Chicagoans again voted mostly along racial lines, with Daley taking 90 percent of the white vote and Evans 92 percent of the black vote.

Daley’s margin of victory was due to a larger turnout among whites than blacks and strong support for him among Chicago’s Hispanic, Asian and Jewish communities.

He won 79 percent of the Jewish vote, according to exit polls conducted by The New York Times.

Anti-white rhetoric by black political leaders in the city made it difficult for even the most liberal of whites to support Evans, who had to frequently distance himself from the inflammatory charges.

Late in the campaign, Evans himself said that Daley was “getting ready to open his father’s plantation. The new machine is going to be just as bad as the old one, if not worse.”

The special mayoral election was held because of the death 18 months ago of Harold Washington, Chicago’s first black mayor. Washington had strong backing among Jewish voters, who were three times more likely to vote for him than other whites.

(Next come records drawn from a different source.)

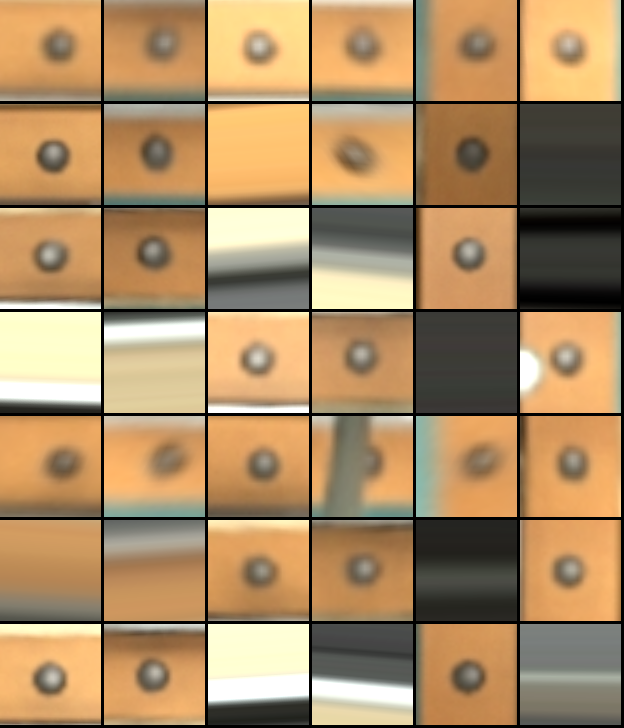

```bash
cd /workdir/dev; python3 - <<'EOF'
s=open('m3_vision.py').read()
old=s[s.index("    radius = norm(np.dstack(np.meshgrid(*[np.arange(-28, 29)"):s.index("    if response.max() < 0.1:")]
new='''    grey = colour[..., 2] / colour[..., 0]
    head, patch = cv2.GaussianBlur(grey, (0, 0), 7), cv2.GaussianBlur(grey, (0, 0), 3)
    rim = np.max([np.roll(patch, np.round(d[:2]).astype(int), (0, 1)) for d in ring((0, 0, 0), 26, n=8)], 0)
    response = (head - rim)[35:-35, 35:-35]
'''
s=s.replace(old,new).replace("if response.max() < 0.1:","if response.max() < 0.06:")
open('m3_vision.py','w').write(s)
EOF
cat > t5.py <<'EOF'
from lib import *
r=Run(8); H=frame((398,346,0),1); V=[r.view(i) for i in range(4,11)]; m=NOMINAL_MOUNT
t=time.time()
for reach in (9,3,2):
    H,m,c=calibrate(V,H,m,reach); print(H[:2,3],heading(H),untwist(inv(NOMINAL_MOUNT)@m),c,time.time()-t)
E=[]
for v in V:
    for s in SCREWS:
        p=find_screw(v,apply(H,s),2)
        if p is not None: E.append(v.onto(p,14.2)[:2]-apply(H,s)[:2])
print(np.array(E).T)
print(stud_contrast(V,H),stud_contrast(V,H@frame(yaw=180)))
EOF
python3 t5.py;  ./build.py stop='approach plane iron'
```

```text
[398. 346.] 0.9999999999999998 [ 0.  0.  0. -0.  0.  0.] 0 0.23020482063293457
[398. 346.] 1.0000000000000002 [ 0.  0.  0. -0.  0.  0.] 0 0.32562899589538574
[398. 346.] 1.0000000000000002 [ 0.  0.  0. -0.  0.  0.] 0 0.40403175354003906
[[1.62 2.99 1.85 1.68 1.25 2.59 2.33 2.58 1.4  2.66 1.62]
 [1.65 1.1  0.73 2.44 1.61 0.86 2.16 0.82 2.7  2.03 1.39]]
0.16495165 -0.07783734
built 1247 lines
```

It was the Jewish vote in the 1983 mayoral election that proved to be the margin of victory for Washington, who faced a Jewish Republican candidate.

END OF BLACK-JEWISH COALITION?

This time, however, the black-Jewish coalition never materialized. That was due primarily to last year’s Steve Cokely affair. Cokely, an assistant to Sawyer, made several anti-Semitic statements, including a claim that Jewish doctors were injecting blacks with the virus that causes acquired immune deficiency syndrome.

Although Evans was one of only three black aldermen to sign a petition criticizing Cokely, he failed to win Jewish political or financial support.

Don Rose, Evans campaign strategist, told the Chicago Sun-Times that the black-Jewish coalition was “irreparably damaged” by the Cokely incident.

Rose, who is Jewish, added, however, that “the fact that concern over the Cokely episode has spread to virtually all blacks and was seen as a symbol of massive black anti-Semitism is a hysterical reaction.”

The strong Daley victory was seen as a blow to the political prestige of the Rev. Jesse Jackson, who resides in Chicago. Jackson campaigned hard for Sawyer in the primary and for Evans in the general election, but was unable to bring together the fractured black community or enlist the broad support of white liberals for Evans.

The focus will now be on Daley, who will be sworn in as mayor on April 24, his 47th birthday.